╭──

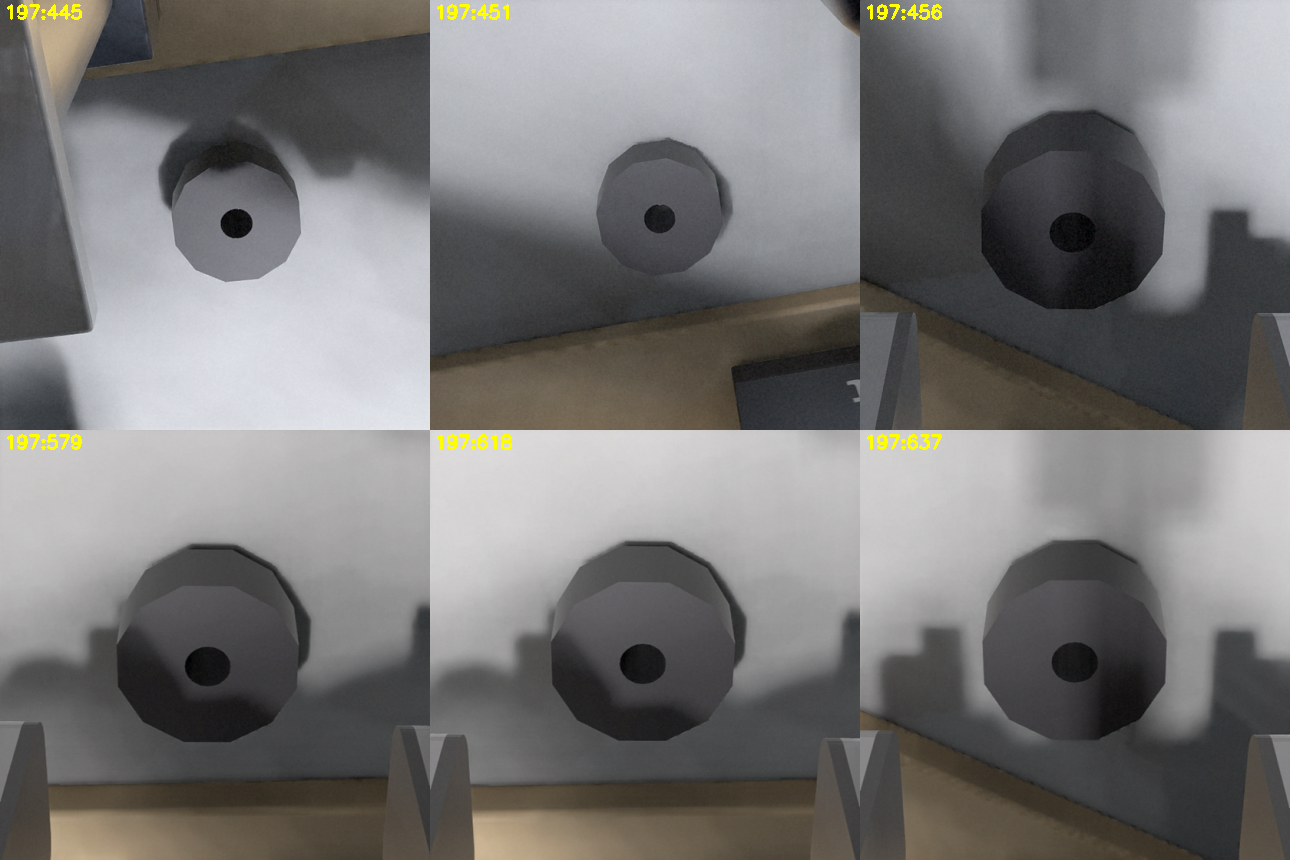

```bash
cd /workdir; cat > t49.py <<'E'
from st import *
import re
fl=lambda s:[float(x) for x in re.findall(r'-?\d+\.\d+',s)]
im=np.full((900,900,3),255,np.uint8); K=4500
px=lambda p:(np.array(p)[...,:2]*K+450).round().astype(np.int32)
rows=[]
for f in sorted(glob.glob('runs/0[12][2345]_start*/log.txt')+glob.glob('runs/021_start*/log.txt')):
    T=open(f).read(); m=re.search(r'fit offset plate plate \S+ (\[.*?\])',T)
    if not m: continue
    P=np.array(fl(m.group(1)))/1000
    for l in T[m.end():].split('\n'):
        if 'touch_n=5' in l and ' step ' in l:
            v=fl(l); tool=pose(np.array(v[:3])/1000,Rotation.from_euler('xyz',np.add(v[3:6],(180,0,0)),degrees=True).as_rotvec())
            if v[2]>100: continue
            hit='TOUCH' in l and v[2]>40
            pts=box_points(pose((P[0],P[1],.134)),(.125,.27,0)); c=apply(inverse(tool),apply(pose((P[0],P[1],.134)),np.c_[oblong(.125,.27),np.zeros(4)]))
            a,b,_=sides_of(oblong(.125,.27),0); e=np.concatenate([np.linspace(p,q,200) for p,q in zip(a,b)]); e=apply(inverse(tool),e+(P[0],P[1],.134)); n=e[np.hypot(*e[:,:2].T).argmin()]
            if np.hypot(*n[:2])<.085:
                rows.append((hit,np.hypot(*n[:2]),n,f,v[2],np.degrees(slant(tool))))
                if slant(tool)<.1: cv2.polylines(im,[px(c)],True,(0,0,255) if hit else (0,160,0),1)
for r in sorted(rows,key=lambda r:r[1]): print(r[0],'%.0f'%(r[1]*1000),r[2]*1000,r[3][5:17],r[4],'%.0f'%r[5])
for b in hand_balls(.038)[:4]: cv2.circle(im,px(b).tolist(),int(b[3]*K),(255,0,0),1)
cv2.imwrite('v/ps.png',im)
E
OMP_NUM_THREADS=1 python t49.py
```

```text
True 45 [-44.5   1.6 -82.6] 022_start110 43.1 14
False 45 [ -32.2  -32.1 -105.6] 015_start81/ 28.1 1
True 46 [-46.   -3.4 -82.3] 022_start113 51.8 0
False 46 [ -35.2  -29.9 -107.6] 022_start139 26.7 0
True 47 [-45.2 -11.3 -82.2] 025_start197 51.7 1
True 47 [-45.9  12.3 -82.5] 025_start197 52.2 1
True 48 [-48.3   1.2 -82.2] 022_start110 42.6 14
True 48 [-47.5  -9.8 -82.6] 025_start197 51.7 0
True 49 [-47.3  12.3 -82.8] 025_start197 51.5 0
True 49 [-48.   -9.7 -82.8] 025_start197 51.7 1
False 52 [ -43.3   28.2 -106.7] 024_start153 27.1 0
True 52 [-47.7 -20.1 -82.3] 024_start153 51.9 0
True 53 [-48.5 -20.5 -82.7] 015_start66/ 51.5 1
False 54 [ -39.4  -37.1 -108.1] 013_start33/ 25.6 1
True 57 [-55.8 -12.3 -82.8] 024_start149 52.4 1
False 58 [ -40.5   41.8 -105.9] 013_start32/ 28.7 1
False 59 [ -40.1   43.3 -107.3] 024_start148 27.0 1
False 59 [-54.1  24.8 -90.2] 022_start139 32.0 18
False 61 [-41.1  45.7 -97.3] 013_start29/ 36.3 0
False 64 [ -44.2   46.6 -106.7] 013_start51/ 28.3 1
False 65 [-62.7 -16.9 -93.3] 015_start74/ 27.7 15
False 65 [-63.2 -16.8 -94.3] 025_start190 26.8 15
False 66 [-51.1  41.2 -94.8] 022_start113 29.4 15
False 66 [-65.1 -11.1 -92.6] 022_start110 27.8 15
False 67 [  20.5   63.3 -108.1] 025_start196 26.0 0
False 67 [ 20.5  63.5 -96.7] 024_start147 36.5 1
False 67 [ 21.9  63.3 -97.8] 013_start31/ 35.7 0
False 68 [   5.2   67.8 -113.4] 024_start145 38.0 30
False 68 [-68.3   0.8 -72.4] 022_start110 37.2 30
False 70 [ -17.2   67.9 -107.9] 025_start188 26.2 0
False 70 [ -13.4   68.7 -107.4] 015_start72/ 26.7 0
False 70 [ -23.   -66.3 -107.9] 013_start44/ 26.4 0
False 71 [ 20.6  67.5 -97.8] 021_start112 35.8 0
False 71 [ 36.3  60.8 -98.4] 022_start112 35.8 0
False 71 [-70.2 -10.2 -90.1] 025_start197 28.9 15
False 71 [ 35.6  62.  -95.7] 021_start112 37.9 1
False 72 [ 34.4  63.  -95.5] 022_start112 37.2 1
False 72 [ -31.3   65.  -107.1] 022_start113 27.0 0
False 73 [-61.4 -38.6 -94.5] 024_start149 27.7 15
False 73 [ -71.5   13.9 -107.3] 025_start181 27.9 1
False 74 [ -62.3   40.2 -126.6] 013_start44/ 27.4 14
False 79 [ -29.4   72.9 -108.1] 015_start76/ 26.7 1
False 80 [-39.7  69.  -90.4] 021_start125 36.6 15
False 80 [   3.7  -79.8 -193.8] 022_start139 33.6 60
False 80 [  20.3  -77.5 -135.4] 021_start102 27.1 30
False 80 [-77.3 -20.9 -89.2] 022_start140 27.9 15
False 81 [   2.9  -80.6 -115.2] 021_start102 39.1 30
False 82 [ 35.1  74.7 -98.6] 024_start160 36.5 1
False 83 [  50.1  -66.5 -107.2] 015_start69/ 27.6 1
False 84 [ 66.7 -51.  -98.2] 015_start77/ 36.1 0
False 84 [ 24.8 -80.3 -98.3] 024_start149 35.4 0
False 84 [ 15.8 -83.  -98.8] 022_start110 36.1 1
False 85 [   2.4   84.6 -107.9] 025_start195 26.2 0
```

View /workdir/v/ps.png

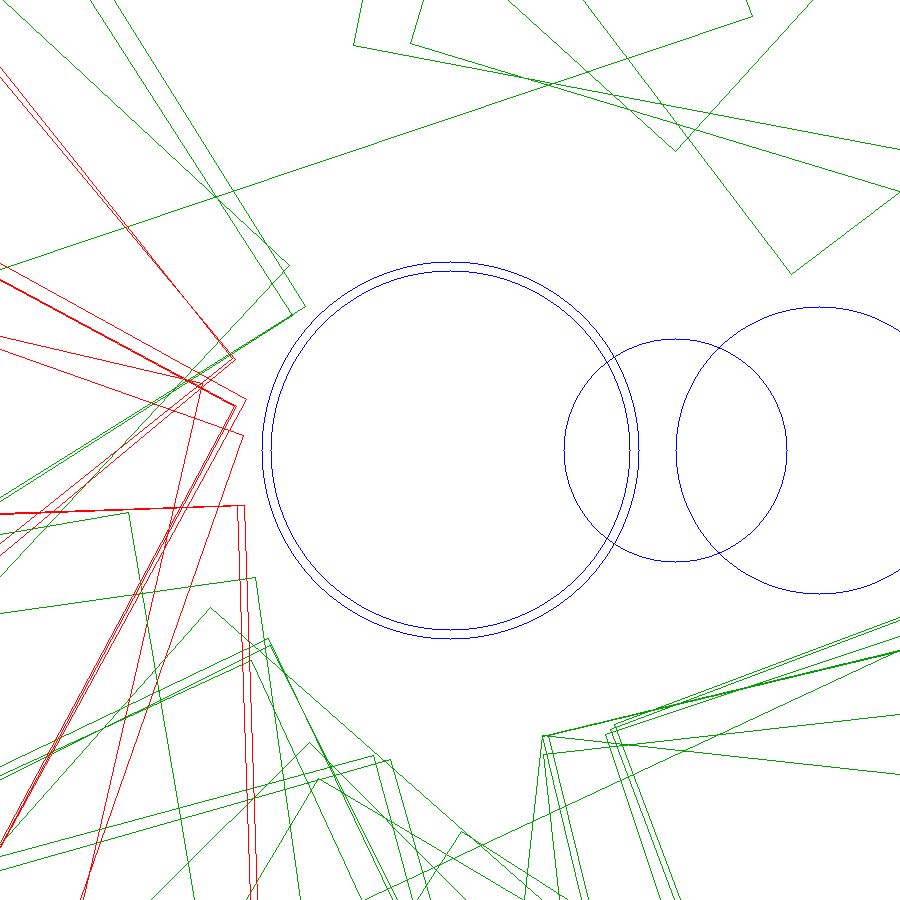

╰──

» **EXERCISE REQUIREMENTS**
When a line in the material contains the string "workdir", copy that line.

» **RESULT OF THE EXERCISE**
cd /workdir; cat > t49.py <<'E'
View /workdir/v/ps.png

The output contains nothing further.